It's originally a Russian development. The technology was sold to Iran, which in turn sold it to China. It is a fearsome, ship-killing missile for which there is no available countermeasure.
It's called the Sunburn and is not new but has been around for several years. What makes it so dangerous is it flies faster than the speed of sound, carries an enormous payload (powerful enough to sink a carrier) and it follows a sensor-maintained flight path no higher than six feet above the surface of the water, which makes it undetectable by conventional radar. And it costs less than a low-grade fighter plane to produce.
We'd better hope that a countermeasure for this weapon is developed soon, because it conceivably could render our Naval warfare capability totally useless.
I'm sure there is a countermeasure, the missile has been around for a while. and this is different then the balistic missile quoted in the OP's message.
these missiles can still be shot down by AA missiles, it is just harder to do it. There are also additonal countermeasures, such as shooting down the launching aircraft, sinking the launching boat, or even creating large water plumes in the flight path of the missile.
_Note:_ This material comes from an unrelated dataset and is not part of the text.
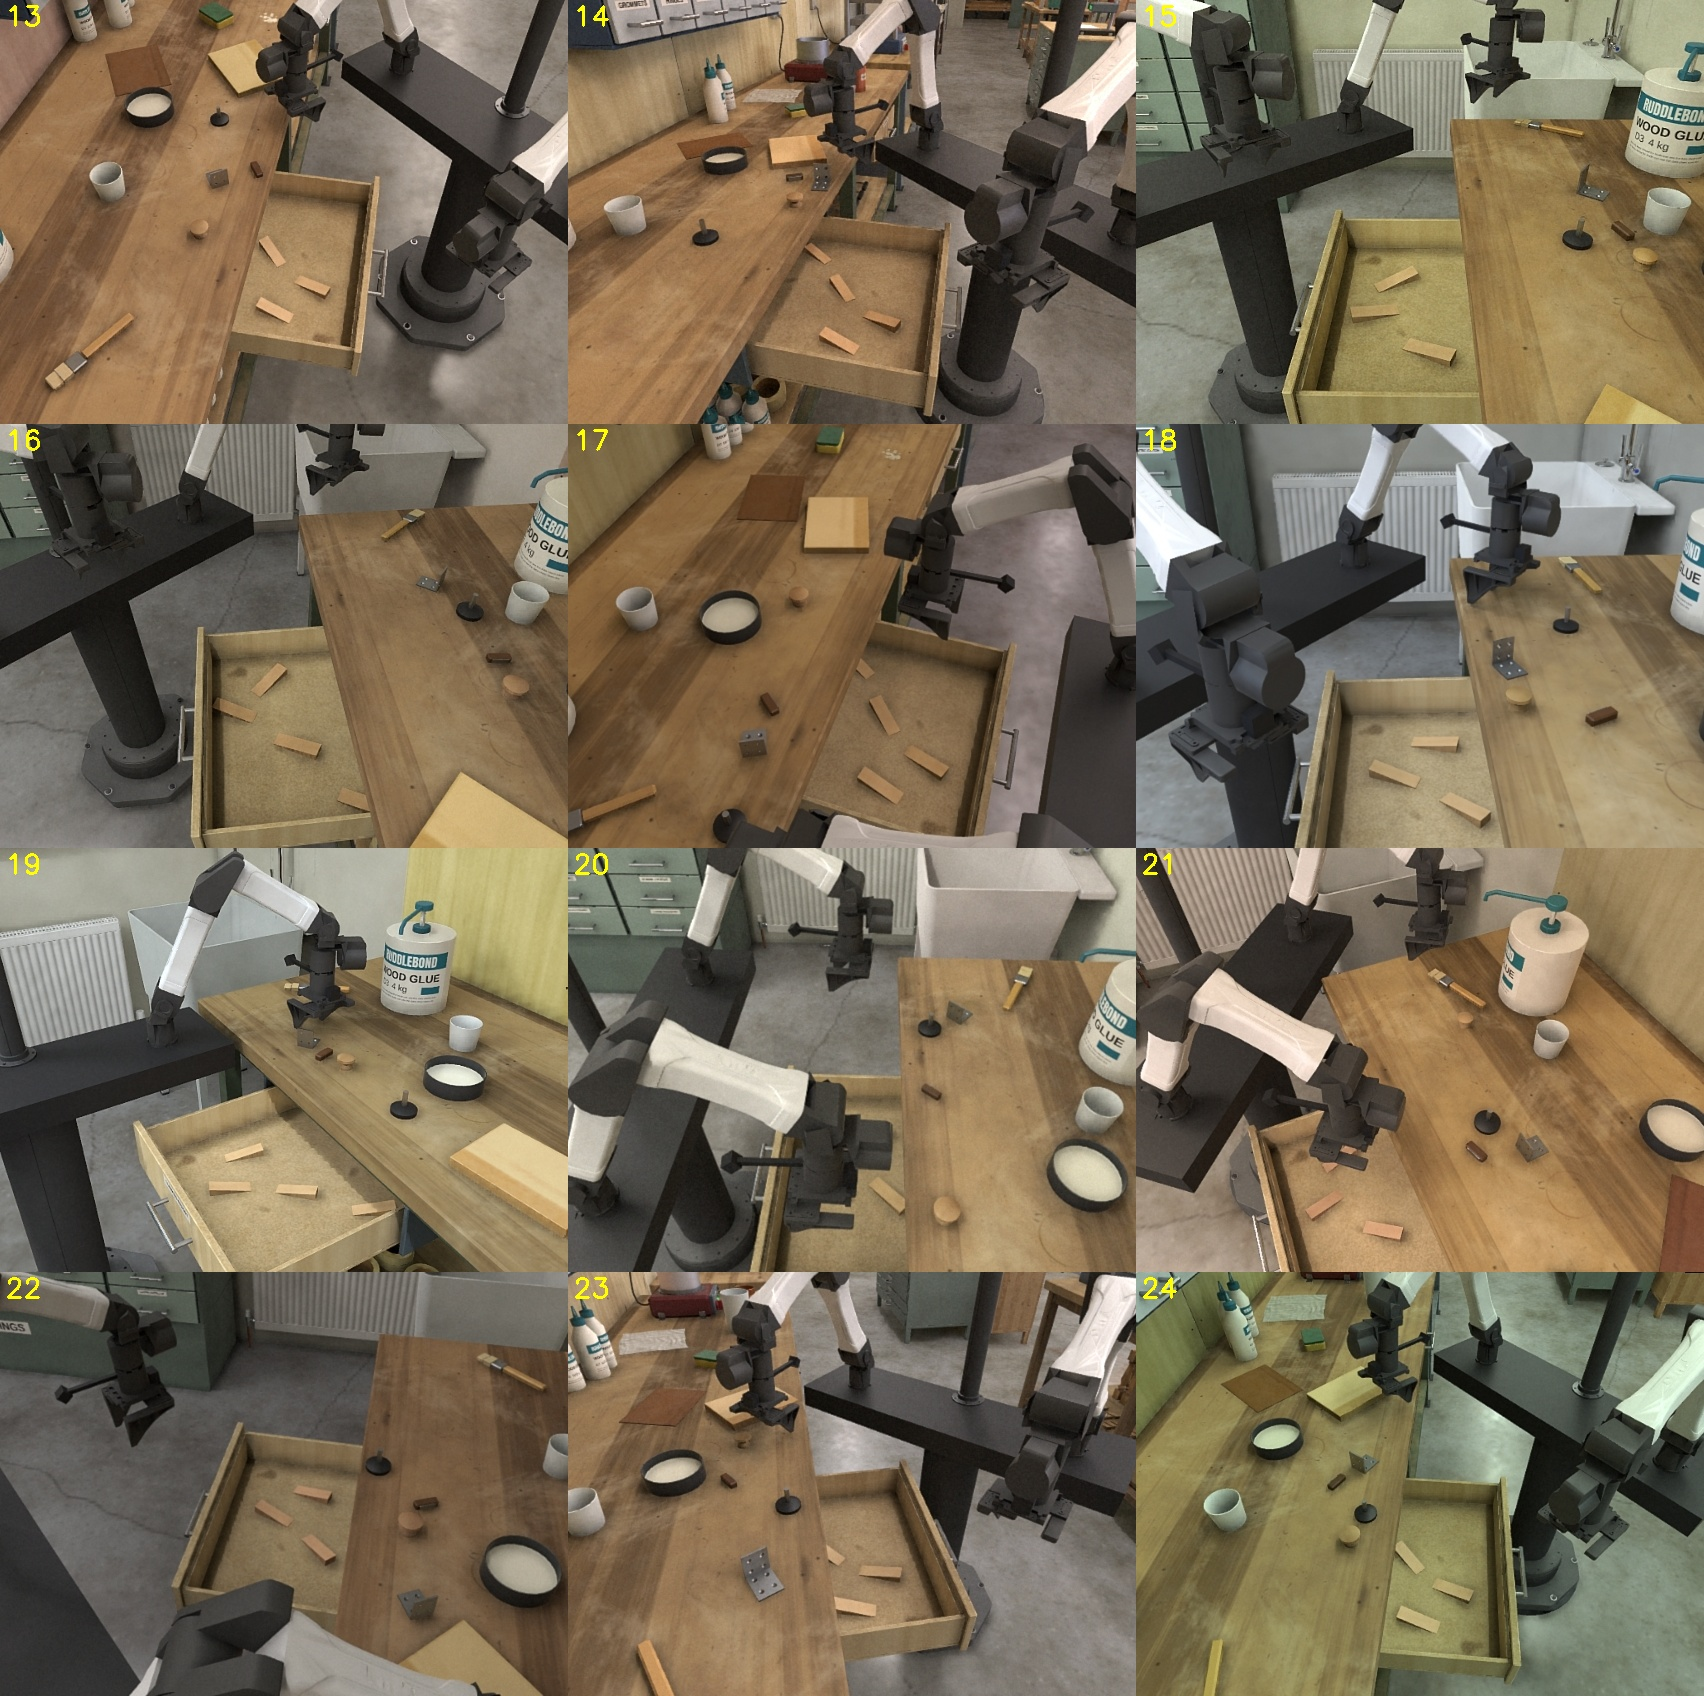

Add in all the ECM/chaff/ etc countermeasures and the weapon is still a far cry from one shot one kill.
if it comes in like an Exocet which is not what was described in the op as you noted, yes we have counter measures, we have point defenses etc. that have been upgraded since say, the Falklands. I would think we studied that and fly our CAP further out than 30 miles and use side scan and underneath the envelope radar etc.
IF its a high flyer plunger, vectoring in a missile from 100K feet up, on to a surface moving at 30 knots,even at what appears to be a huge 1000 feet long and 200 feet wide is not as easy as it sounds. They'd need constant surveillance, interference free communications between the 'driver' all the way to the missile until it acquired the target, then of course we would attempt to jam its on-board homing devices.
Its size as in carrying a payload that could "kill" a carrier is a virtue in that its purportedly a one shot one kill, but the size required to make it so, means less maneuverability especially when its goes 'terminal' on its final flight path etc.
In 2008, an Aegis launched SM-3 intercepted and 'killed ' a decaying U.S. satellite re-entering the atmosphere at over 20,000 mph. Apparently we aren't asleep.